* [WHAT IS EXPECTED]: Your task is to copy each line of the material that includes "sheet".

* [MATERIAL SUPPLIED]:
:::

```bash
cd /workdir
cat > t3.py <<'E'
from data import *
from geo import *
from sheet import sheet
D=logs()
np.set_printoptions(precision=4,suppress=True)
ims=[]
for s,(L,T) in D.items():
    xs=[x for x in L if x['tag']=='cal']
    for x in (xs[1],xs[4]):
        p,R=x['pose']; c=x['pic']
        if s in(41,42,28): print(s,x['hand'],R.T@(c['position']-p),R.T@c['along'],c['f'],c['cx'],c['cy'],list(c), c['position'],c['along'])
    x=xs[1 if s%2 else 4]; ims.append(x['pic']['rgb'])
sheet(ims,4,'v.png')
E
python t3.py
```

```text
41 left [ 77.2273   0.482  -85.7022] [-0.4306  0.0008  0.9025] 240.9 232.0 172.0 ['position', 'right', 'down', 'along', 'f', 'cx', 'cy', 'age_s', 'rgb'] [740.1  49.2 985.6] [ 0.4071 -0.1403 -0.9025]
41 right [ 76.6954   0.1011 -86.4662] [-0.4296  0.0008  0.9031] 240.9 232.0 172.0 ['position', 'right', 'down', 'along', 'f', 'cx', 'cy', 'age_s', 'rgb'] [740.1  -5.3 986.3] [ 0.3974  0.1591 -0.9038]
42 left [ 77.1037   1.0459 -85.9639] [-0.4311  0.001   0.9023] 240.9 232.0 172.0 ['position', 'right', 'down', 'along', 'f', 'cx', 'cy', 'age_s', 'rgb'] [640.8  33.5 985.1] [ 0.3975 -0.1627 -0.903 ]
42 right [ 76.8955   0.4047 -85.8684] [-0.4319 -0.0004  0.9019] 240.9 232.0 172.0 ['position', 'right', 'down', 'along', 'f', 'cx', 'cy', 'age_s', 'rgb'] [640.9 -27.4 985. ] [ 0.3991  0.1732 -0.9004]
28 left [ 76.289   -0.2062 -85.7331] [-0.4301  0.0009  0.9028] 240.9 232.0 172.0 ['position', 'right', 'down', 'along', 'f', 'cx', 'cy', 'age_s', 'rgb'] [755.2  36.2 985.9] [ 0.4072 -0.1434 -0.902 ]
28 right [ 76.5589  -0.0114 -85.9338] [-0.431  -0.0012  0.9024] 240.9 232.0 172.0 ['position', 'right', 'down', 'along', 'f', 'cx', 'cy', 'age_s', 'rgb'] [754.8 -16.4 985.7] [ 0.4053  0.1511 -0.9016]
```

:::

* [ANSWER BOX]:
from sheet import sheet
sheet(ims,4,'v.png')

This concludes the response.